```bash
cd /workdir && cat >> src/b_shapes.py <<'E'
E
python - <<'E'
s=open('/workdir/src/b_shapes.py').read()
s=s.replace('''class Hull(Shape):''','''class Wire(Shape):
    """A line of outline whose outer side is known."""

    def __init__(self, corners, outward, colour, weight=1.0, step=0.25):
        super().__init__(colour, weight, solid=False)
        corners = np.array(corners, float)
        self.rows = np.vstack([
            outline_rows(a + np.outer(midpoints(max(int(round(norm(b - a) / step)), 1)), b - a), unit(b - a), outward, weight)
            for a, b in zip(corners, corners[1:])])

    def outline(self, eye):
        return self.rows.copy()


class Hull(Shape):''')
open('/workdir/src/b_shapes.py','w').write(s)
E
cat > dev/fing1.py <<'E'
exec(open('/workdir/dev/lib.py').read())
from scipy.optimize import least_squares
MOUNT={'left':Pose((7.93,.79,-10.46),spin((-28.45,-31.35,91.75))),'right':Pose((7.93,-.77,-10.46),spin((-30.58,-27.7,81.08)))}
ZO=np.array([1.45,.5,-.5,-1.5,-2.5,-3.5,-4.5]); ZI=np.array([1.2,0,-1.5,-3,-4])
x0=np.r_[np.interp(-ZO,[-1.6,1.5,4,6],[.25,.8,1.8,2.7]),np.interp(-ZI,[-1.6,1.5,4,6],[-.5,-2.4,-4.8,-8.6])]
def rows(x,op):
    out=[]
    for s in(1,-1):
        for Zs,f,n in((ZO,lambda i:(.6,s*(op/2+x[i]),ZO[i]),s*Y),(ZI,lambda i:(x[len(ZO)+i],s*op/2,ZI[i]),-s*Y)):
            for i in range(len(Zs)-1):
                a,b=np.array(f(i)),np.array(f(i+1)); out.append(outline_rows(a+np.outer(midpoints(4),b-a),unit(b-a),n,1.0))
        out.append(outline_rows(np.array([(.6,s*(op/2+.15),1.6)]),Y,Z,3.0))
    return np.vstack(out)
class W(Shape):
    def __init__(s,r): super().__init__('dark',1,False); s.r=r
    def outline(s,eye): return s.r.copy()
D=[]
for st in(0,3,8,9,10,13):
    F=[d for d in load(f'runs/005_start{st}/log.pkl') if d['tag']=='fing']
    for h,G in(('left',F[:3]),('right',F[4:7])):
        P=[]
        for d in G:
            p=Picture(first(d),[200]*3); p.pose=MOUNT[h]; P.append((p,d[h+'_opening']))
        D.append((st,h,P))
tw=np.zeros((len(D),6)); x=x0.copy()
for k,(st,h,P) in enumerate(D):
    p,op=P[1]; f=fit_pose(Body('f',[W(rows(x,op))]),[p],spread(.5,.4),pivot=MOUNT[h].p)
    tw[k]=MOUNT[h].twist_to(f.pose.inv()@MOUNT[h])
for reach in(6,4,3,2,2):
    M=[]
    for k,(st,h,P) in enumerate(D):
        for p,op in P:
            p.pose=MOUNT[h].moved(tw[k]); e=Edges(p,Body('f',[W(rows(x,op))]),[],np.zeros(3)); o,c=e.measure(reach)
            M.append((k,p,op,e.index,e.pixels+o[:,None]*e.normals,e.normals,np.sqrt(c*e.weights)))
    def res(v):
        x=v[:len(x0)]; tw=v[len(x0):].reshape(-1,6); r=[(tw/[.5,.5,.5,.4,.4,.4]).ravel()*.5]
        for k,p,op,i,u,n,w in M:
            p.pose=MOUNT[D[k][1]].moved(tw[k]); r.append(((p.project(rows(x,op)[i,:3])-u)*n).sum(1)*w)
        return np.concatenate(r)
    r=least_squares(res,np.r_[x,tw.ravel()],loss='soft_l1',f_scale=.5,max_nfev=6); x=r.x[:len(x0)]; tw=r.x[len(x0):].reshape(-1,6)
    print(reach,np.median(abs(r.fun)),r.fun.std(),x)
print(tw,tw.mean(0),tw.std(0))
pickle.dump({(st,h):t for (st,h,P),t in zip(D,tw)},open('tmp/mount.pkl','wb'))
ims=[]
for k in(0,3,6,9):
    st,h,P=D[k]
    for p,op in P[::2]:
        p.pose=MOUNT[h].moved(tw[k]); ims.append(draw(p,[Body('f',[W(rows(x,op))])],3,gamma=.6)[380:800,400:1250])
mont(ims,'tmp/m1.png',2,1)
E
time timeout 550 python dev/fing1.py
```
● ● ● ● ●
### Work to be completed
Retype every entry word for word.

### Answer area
```bash
cd /workdir && cat >> src/b_shapes.py <<'E'
E
python - <<'E'
s=open('/workdir/src/b_shapes.py').read()
s=s.replace('''class Hull(Shape):''','''class Wire(Shape):
    """A line of outline whose outer side is known."""

    def __init__(self, corners, outward, colour, weight=1.0, step=0.25):
        super().__init__(colour, weight, solid=False)
        corners = np.array(corners, float)
        self.rows = np.vstack([
            outline_rows(a + np.outer(midpoints(max(int(round(norm(b - a) / step)), 1)), b - a), unit(b - a), outward, weight)
            for a, b in zip(corners, corners[1:])])

    def outline(self, eye):
        return self.rows.copy()


class Hull(Shape):''')
open('/workdir/src/b_shapes.py','w').write(s)
E
cat > dev/fing1.py <<'E'
exec(open('/workdir/dev/lib.py').read())
from scipy.optimize import least_squares
MOUNT={'left':Pose((7.93,.79,-10.46),spin((-28.45,-31.35,91.75))),'right':Pose((7.93,-.77,-10.46),spin((-30.58,-27.7,81.08)))}
ZO=np.array([1.45,.5,-.5,-1.5,-2.5,-3.5,-4.5]); ZI=np.array([1.2,0,-1.5,-3,-4])
x0=np.r_[np.interp(-ZO,[-1.6,1.5,4,6],[.25,.8,1.8,2.7]),np.interp(-ZI,[-1.6,1.5,4,6],[-.5,-2.4,-4.8,-8.6])]
def rows(x,op):
    out=[]
    for s in(1,-1):
        for Zs,f,n in((ZO,lambda i:(.6,s*(op/2+x[i]),ZO[i]),s*Y),(ZI,lambda i:(x[len(ZO)+i],s*op/2,ZI[i]),-s*Y)):
            for i in range(len(Zs)-1):
                a,b=np.array(f(i)),np.array(f(i+1)); out.append(outline_rows(a+np.outer(midpoints(4),b-a),unit(b-a),n,1.0))
        out.append(outline_rows(np.array([(.6,s*(op/2+.15),1.6)]),Y,Z,3.0))
    return np.vstack(out)
class W(Shape):
    def __init__(s,r): super().__init__('dark',1,False); s.r=r
    def outline(s,eye): return s.r.copy()
D=[]
for st in(0,3,8,9,10,13):
    F=[d for d in load(f'runs/005_start{st}/log.pkl') if d['tag']=='fing']
    for h,G in(('left',F[:3]),('right',F[4:7])):
        P=[]
        for d in G:
            p=Picture(first(d),[200]*3); p.pose=MOUNT[h]; P.append((p,d[h+'_opening']))
        D.append((st,h,P))
tw=np.zeros((len(D),6)); x=x0.copy()
for k,(st,h,P) in enumerate(D):
    p,op=P[1]; f=fit_pose(Body('f',[W(rows(x,op))]),[p],spread(.5,.4),pivot=MOUNT[h].p)
    tw[k]=MOUNT[h].twist_to(f.pose.inv()@MOUNT[h])
for reach in(6,4,3,2,2):
    M=[]
    for k,(st,h,P) in enumerate(D):
        for p,op in P:
            p.pose=MOUNT[h].moved(tw[k]); e=Edges(p,Body('f',[W(rows(x,op))]),[],np.zeros(3)); o,c=e.measure(reach)
            M.append((k,p,op,e.index,e.pixels+o[:,None]*e.normals,e.normals,np.sqrt(c*e.weights)))
    def res(v):
        x=v[:len(x0)]; tw=v[len(x0):].reshape(-1,6); r=[(tw/[.5,.5,.5,.4,.4,.4]).ravel()*.5]
        for k,p,op,i,u,n,w in M:
            p.pose=MOUNT[D[k][1]].moved(tw[k]); r.append(((p.project(rows(x,op)[i,:3])-u)*n).sum(1)*w)
        return np.concatenate(r)
    r=least_squares(res,np.r_[x,tw.ravel()],loss='soft_l1',f_scale=.5,max_nfev=6); x=r.x[:len(x0)]; tw=r.x[len(x0):].reshape(-1,6)
    print(reach,np.median(abs(r.fun)),r.fun.std(),x)
print(tw,tw.mean(0),tw.std(0))
pickle.dump({(st,h):t for (st,h,P),t in zip(D,tw)},open('tmp/mount.pkl','wb'))
ims=[]
for k in(0,3,6,9):
    st,h,P=D[k]
    for p,op in P[::2]:
        p.pose=MOUNT[h].moved(tw[k]); ims.append(draw(p,[Body('f',[W(rows(x,op))])],3,gamma=.6)[380:800,400:1250])
mont(ims,'tmp/m1.png',2,1)
E
time timeout 550 python dev/fing1.py
```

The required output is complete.